Şimdi de şanlı bir bayrak gibi Peygamber ismini taşıyan Muhammed Alp Arslan, 54 Bin Arslanıyla 250 Bin Bizans Cengaverine karşıydı. Romen Diyojen, yiğitçe mücadele vermesine rağmen ordusuyla birlikte o arslanlar karşısnda darmadağınık oldu. Türklere esir düştü. Fidye ödeyerek kurtuldu. Ama, Bizans içi iktidar mücadelesinde Kınalıada'da gözlerine mil çekildi.
Sultan Alparslan, 15 Aralık 1072'de esir alınan bir asker tarafından şehit edildi. Merv şehrine defnedildi. Oğlu Melikşah, kısa sürede İzmir'e, İznik'e İstanbul kapılarına kadar geldi. Artık Anadolu'da Türk ordusunun atlarının İslam mührünü basmadığı tek karış yer yoktur. Her nal, bir hilaldir.
Bizans titremekte.
Avrupa şaşkınlık içindedir.
O Avrupa, 26 Ağustos 1071'i hiç unutmadı.
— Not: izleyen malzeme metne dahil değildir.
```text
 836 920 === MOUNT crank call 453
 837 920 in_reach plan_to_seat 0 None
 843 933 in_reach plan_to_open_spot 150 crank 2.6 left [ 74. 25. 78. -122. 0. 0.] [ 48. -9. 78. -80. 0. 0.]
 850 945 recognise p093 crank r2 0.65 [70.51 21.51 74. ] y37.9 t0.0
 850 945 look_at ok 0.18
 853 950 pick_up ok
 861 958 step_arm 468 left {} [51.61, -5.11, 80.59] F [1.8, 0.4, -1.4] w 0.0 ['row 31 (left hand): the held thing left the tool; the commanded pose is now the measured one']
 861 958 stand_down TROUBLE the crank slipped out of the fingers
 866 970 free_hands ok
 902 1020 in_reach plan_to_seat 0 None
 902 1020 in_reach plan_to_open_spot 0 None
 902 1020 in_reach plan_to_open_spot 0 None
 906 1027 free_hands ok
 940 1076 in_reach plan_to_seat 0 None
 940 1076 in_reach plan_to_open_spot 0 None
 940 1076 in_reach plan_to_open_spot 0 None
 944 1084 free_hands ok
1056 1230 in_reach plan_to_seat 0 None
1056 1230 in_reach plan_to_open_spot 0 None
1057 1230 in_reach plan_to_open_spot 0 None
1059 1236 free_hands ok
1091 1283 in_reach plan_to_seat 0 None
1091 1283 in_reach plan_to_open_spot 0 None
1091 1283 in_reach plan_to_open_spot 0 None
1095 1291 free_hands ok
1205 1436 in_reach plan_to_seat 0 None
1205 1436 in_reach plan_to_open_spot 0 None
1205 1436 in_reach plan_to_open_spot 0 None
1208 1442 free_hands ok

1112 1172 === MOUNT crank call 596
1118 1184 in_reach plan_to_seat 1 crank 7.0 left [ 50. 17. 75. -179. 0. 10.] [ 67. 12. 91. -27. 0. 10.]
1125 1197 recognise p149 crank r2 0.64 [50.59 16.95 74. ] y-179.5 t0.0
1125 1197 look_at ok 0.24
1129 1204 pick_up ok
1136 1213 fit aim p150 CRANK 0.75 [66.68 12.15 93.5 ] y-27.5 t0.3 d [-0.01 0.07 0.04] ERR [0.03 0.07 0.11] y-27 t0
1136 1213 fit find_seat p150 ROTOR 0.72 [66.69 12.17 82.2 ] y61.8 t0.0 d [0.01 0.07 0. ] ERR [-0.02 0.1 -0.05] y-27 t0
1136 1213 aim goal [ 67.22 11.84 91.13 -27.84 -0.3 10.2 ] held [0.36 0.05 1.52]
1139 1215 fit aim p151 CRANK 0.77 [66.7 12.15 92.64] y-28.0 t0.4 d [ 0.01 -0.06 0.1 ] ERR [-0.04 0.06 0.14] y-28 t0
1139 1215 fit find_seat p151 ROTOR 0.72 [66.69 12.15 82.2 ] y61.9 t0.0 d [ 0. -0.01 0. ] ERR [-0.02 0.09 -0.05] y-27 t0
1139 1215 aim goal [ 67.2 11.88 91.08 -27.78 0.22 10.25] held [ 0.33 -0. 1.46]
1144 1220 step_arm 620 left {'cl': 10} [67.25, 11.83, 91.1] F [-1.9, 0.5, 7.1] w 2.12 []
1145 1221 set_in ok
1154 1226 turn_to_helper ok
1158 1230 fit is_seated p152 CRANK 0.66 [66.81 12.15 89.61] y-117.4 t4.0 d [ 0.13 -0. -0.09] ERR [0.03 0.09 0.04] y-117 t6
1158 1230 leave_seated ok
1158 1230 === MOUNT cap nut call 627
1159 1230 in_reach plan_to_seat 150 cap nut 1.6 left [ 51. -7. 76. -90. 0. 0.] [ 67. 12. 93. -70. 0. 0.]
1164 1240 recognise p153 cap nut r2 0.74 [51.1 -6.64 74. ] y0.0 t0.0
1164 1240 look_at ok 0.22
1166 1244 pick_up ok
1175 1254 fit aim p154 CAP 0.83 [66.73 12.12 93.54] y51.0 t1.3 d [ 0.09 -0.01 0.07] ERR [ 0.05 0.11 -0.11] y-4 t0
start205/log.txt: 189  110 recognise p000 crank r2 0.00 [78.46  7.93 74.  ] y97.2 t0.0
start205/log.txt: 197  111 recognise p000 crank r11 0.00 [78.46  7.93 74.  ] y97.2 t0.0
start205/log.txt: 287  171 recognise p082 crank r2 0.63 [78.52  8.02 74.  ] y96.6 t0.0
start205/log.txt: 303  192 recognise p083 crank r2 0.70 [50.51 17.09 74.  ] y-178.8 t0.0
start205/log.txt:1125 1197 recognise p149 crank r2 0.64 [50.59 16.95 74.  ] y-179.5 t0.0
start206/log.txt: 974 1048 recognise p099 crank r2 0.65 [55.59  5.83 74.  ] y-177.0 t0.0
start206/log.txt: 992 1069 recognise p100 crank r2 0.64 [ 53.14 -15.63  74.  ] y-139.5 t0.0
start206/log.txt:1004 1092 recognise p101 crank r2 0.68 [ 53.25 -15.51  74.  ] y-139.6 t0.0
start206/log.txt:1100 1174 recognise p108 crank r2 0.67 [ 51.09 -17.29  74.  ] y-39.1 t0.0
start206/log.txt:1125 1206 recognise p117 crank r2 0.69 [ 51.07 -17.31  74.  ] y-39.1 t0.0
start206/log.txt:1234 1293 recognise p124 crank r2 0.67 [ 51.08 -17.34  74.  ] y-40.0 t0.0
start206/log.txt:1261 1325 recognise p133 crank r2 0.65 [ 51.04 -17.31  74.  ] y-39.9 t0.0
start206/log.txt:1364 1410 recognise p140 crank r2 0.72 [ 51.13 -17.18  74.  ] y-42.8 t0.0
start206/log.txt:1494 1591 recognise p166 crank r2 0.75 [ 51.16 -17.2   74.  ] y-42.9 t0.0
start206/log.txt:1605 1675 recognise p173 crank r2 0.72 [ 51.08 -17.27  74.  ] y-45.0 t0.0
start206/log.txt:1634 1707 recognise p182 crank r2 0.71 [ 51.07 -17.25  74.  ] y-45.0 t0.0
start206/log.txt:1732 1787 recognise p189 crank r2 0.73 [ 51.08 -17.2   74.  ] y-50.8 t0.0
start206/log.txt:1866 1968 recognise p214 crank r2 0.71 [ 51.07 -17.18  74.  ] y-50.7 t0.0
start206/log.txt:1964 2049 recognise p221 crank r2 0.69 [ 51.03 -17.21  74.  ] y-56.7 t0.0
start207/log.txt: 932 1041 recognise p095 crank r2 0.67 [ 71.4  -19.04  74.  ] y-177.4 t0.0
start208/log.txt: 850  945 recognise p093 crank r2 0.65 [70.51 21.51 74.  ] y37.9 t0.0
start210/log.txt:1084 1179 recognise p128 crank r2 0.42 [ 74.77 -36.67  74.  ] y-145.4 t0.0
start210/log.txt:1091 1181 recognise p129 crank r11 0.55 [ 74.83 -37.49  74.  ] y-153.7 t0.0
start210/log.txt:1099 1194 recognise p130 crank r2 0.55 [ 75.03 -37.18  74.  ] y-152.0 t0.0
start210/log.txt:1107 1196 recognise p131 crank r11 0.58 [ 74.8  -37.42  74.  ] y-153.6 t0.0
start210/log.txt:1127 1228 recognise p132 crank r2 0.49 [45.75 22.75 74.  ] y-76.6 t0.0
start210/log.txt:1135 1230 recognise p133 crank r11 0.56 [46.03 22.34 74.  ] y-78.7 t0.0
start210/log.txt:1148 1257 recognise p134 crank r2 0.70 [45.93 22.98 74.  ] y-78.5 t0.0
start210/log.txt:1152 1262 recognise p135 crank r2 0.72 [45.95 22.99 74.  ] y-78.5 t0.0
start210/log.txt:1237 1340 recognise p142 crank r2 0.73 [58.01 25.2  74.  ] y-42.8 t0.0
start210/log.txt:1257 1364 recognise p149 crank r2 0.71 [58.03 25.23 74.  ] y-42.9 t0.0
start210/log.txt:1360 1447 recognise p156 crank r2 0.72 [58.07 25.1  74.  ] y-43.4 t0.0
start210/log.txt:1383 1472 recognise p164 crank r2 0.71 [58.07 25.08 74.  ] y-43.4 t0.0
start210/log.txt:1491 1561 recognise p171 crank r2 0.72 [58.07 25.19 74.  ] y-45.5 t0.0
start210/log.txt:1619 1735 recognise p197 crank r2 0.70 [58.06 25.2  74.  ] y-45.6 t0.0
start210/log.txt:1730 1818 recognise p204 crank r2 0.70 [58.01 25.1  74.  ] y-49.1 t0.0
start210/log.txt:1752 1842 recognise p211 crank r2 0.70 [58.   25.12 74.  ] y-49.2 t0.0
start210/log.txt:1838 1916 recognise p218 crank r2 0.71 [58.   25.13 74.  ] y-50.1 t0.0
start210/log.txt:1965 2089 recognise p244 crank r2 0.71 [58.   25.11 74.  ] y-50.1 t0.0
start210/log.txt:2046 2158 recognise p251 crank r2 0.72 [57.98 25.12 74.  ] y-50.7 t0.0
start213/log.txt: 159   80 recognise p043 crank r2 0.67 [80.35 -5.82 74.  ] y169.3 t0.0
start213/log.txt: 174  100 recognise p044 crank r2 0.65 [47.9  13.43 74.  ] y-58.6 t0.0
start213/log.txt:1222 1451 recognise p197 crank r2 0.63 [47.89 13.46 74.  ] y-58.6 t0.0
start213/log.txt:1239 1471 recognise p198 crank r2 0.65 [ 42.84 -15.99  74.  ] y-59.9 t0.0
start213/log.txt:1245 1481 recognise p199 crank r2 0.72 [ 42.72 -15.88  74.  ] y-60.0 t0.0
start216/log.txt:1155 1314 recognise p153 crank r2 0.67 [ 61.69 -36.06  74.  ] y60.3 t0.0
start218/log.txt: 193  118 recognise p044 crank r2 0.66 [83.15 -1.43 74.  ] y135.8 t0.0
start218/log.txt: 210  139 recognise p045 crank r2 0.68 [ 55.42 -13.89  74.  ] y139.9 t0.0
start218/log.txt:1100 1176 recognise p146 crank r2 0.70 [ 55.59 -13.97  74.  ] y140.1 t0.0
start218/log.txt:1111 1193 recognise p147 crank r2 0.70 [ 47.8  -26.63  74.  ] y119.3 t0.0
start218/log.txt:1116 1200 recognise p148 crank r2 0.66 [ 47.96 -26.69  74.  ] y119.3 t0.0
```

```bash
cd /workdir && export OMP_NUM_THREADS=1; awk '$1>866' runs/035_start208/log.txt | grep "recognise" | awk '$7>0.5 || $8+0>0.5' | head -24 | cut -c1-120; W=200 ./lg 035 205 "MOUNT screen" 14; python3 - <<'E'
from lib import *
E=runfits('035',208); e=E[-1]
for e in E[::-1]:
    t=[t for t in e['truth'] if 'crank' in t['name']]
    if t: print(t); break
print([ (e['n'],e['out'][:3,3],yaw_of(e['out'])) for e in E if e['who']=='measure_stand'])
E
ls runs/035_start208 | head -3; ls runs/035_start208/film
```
O azametli tarihinin bininci yılı 26 Ağustos 2071 için önümüzde bir şey yok.
Aslına rücû sürecindeki bu dualı millet, kimsenin şüphesi olmasın ki 26 Ağustos 2071 İçin de bir Alparslan çıkartır.
Yaşadığımız bu günler, yaşanacak o günlerin müjdecisidir.
Bölgemizdeki çoklu kavganın temelinde bu sebep vardır.